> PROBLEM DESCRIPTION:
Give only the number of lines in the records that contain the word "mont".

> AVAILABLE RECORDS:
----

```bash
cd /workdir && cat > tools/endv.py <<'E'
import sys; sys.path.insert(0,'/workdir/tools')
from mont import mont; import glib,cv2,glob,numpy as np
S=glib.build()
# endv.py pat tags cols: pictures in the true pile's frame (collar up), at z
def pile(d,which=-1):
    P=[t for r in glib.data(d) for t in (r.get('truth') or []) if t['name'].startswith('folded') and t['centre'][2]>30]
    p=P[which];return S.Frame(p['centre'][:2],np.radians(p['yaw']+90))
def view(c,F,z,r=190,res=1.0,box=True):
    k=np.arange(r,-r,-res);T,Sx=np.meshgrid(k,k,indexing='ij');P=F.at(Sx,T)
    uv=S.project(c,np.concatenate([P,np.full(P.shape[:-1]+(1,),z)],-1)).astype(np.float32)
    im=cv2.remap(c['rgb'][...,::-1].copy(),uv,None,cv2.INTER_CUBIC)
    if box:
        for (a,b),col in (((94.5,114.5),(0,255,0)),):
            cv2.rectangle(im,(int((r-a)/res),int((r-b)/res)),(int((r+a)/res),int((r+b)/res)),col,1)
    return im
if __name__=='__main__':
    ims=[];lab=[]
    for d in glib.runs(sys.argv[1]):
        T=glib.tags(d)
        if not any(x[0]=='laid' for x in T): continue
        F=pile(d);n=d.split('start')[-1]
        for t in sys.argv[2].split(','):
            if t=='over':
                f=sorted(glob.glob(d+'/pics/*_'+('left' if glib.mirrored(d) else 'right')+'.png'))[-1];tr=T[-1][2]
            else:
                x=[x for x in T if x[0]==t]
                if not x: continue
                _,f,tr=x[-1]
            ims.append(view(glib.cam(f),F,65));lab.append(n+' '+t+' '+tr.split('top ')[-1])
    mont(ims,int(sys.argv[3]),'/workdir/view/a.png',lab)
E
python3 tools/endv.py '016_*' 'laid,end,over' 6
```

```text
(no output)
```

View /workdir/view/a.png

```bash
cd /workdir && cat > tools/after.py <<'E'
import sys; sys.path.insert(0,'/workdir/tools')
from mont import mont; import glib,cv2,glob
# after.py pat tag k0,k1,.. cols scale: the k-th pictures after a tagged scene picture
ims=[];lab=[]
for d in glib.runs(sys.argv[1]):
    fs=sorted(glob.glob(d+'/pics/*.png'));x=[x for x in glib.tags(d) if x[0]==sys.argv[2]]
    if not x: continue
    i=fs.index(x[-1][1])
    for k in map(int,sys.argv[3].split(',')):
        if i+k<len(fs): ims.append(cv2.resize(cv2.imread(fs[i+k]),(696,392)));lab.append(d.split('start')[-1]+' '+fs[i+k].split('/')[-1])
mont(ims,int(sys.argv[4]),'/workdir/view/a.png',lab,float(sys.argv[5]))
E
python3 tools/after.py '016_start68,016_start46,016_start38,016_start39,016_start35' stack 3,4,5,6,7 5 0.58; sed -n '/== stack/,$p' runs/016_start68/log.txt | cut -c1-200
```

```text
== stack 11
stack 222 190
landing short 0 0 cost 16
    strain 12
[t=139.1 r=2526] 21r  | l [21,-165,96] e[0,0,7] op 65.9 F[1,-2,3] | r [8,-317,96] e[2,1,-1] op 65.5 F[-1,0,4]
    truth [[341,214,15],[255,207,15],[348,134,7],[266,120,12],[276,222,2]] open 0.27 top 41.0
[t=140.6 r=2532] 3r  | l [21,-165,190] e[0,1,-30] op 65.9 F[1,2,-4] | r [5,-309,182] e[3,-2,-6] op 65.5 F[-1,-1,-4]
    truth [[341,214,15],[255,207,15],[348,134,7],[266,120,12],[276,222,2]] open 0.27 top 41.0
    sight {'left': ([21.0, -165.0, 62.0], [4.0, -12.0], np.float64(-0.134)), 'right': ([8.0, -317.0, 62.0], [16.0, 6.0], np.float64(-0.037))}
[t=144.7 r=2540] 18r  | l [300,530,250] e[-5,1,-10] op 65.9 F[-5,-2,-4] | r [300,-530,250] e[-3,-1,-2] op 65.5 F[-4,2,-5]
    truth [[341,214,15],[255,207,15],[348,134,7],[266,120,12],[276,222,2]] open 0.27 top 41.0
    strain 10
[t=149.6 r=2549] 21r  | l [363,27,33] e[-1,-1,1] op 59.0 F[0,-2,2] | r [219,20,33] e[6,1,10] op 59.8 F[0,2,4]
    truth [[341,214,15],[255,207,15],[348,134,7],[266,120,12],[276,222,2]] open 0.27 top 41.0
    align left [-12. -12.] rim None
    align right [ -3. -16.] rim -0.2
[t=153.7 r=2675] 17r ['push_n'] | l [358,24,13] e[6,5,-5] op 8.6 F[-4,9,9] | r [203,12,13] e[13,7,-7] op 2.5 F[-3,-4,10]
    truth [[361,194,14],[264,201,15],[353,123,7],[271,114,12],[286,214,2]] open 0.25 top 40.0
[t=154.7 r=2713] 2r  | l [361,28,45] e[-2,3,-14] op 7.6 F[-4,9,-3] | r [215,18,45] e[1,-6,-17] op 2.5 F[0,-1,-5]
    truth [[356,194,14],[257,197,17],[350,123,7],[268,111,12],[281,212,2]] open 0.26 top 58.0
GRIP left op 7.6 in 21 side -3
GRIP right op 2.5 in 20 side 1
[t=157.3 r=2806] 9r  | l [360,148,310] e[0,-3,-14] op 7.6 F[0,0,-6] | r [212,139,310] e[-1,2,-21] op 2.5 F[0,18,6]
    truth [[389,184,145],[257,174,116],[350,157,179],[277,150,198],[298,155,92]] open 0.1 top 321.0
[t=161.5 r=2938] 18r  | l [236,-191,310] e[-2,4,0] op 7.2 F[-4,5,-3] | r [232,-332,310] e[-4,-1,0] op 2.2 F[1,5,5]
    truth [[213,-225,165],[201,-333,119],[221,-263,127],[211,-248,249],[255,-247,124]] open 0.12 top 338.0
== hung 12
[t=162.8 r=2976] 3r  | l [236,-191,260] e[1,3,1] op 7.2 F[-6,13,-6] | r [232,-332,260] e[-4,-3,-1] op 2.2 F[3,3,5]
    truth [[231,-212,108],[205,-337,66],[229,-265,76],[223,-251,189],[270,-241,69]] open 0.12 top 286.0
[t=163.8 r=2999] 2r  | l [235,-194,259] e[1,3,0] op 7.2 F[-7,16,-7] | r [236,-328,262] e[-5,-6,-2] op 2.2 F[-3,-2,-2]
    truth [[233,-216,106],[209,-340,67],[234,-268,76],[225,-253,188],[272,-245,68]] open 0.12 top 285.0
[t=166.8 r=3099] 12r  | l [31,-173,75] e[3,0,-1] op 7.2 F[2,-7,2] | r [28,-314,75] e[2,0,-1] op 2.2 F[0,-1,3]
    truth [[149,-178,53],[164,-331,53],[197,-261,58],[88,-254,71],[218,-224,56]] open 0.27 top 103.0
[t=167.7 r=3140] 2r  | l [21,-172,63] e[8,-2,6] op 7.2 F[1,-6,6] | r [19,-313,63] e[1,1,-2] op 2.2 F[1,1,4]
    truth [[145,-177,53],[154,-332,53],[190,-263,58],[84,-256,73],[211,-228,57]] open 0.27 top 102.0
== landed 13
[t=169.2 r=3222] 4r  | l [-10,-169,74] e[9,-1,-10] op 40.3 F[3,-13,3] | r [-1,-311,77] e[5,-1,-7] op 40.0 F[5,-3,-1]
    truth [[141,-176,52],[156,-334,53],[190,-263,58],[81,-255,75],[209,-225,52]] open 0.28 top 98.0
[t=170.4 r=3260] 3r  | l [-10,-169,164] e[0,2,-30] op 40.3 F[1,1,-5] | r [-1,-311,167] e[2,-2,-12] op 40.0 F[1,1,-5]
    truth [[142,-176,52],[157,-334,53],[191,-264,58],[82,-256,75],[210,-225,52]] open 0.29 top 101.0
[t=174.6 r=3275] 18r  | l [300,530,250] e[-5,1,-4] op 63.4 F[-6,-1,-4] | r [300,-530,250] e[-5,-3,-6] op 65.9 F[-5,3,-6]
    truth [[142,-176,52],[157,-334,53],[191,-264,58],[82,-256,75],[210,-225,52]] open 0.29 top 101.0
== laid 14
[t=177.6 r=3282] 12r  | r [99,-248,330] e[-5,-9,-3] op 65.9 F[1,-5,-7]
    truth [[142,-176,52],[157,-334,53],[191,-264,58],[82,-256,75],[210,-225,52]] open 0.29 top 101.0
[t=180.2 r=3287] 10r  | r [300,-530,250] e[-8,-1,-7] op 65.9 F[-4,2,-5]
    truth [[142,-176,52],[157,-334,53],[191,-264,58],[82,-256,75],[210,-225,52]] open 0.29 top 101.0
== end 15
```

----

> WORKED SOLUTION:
4